[No public or meaningful name is available]

Administrative data

Endpoint:

acute toxicity: dermal

Type of information:

experimental study

Adequacy of study:

key study

Study period:

August 25, 2004 - September 08, 2004

Reliability:

1 (reliable without restriction)

Rationale for reliability incl. deficiencies:

other: The study has been performed according to OECD and/or EC guidelines and according to GLP principles.

Data source

Materials and methods

Test guidelineopen allclose all

GLP compliance:

yes

Test type:

standard acute method

Limit test:

yes

Test material

Test animals

Species:

rat

Strain:

other: Wistar strain, Crl:(WI) BR

Sex:

male/female

Details on test animals or test system and environmental conditions:

- Source: Charles River Deutschland, Sulzfeld, Germany.
- Age at study initiation: Young adult animals (approx. 8 weeks old)
- Weight at study initiation: Body weight variation was within +/- 20% of the sex mean.
- Housing: Individually housed in labelled Macrolon cages
- Diet: Free access to standard pelleted laboratory animal diet (from Altromin (code VRF 1), Lage, Germany).
- Water: Free access to tap water.
- Acclimation period: At least 5 days

ENVIRONMENTAL CONDITIONS
- Temperature (°C): 20.1 – 23.5
- Humidity (%): 41 - 74
- Air changes (per hr): approx 15
- Photoperiod (hrs dark / hrs light): 12/12

Cleaning procedures in the room might have caused the temporary fluctuations above the optimal maximum level of 70% for relative humidity. Based on laboratory historical data, these fluctuations were considered not to have affected the study integrity.

Administration / exposure

Type of coverage:

occlusive

Vehicle:

unchanged (no vehicle)

Details on dermal exposure:

One day before exposure (Day -1) an area of approximately 5x7 cm on the back of the animal was clipped.

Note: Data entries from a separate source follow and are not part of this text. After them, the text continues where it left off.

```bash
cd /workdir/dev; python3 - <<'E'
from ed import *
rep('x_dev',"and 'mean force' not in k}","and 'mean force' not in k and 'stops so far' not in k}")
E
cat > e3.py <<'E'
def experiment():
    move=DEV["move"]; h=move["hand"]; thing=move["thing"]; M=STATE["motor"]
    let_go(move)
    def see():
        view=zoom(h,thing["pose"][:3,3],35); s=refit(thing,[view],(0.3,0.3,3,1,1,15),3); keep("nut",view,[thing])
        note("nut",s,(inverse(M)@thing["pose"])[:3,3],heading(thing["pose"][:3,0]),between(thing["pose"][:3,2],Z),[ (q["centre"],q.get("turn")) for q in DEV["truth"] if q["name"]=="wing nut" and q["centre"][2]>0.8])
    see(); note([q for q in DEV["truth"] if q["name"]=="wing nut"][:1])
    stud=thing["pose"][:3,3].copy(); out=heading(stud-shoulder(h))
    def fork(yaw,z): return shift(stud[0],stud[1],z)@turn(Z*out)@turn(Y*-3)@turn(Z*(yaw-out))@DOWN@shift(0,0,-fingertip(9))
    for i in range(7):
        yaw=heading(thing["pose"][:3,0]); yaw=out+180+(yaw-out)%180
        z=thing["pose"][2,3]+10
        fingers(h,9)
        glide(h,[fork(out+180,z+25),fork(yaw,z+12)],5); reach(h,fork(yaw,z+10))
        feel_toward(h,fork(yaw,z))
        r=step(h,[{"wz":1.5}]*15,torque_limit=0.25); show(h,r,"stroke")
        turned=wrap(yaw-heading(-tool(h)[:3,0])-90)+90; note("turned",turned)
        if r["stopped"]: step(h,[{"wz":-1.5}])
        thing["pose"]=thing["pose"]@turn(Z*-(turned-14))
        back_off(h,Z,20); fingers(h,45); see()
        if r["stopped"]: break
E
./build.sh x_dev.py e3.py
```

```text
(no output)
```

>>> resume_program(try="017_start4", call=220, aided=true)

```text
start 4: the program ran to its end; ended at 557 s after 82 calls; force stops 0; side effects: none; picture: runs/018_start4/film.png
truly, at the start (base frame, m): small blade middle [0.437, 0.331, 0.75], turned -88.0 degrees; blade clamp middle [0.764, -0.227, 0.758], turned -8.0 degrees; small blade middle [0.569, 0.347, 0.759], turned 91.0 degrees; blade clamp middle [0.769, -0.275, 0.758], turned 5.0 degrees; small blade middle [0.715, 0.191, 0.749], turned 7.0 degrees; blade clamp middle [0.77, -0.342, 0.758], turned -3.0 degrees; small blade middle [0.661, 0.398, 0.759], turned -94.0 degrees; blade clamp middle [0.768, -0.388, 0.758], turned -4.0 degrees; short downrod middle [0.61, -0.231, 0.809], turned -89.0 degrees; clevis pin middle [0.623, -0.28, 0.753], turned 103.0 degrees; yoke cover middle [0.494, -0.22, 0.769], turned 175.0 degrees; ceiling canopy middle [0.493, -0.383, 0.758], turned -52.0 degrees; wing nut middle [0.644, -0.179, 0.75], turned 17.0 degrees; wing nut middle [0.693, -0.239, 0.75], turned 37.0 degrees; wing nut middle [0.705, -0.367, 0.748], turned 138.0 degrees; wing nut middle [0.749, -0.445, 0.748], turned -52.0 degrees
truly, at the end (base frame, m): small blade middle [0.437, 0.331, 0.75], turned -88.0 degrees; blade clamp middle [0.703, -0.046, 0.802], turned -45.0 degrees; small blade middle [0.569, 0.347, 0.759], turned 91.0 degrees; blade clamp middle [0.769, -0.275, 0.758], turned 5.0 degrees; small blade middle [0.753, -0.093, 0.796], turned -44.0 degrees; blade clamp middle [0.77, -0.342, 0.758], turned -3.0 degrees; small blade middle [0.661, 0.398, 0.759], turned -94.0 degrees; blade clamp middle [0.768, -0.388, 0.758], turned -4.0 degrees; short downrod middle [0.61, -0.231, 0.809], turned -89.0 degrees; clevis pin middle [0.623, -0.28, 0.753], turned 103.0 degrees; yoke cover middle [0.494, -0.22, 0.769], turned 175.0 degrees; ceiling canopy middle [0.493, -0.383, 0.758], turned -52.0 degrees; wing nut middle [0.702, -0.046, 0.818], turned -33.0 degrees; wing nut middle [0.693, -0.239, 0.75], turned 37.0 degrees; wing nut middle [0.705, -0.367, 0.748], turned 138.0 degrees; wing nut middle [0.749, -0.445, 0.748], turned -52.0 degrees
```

The test substance was applied in an area of approx. 10% of the total body surface, i.e. approx. 25 cm² for males and 18 cm² for females. The test substance was held in contact with the skin with a dressing, consisting of a surgical gauze patch (Surgy 1D), successively covered with aluminium foil and Coban elastic bandage. A piece of Micropore tape was additionally used for fixation of the bandages in females only.

Frequency: Single dosage, on Day 1.

Washing: Following application, dressings were removed and the skin cleaned of residual test substance using water.

Duration of exposure:

24 hours.

Doses:

2000 mg/kg

No. of animals per sex per dose:

5

Control animals:

no

Details on study design:

Dose volume: (1.754 ml/kg) body weight. Dose volume calculated as follows: dose level : density.

DOSAGE PREPARATION: The test substance was dosed undiluted as delivered by the sponsor.

Duration of observation period following administration: 14 days
- Frequency of observations and weighing:
Mortality/Viability: Twice daily.
Body weights: Days 1 (pre-administration), 8 and 15 and at death (if found dead after day 1).
Clinical signs: At periodic intervals on the day of dosing (day 1) and once daily thereafter, until day 15.
- Necropsy of survivors performed: All animals assigned to the study were subjected to necropsy and descriptions of all internal macroscopic abnormalities recorded.

Statistics:

None.

Results and discussion

Mortality:

One male was found dead on day 1.

Clinical signs:

other: Hunched or flat posture, chromodacryorrhoea, diarrhoea and/or hypothermia were noted among all animals on days 1 and/or 2. General or maculate erythema, scales and/or scabs were seen in the treated skin-area of all animals during the observation period.

Gross pathology:

Isolated gray-white foci on the liver and enlargement of the liver were noted in the animal found dead on day 1. Macroscopic post mortem examination of the other animals did not reveal any abnormalities.

Applicant's summary and conclusion

Interpretation of results:

GHS criteria not met

Conclusions:

In an acute dermal toxicity study with rats, performed according to OECD/EC test guidelines, an LD50 >2000 mg/kg bw was determined.

Executive summary:

DHX2 was administered to five Wistar rats of each sex by a single dermal occlusive application at 2000 mg/kg bw according to OECD 402 guideline and GLP principles.

One male was found dead on day 1. Hunched or flat posture, chromodacryorrhoea, diarrhoea and/or hypothermia were noted among all animals on days 1 and/or 2. General or maculate erythema, scales and/or scabs were seen in the treated skin-area of all animals during the observation period. No body weight gain effects were observed. Isolated gray-white foci on the liver and enlargement of the liver were noted in the animal found dead on day 1. Macroscopic post mortem examination of the surviving animals did not reveal any abnormalities.

The dermal LD₅₀value of DHX2 in Wistar rats was established to exceed 2000 mg/kg body weight.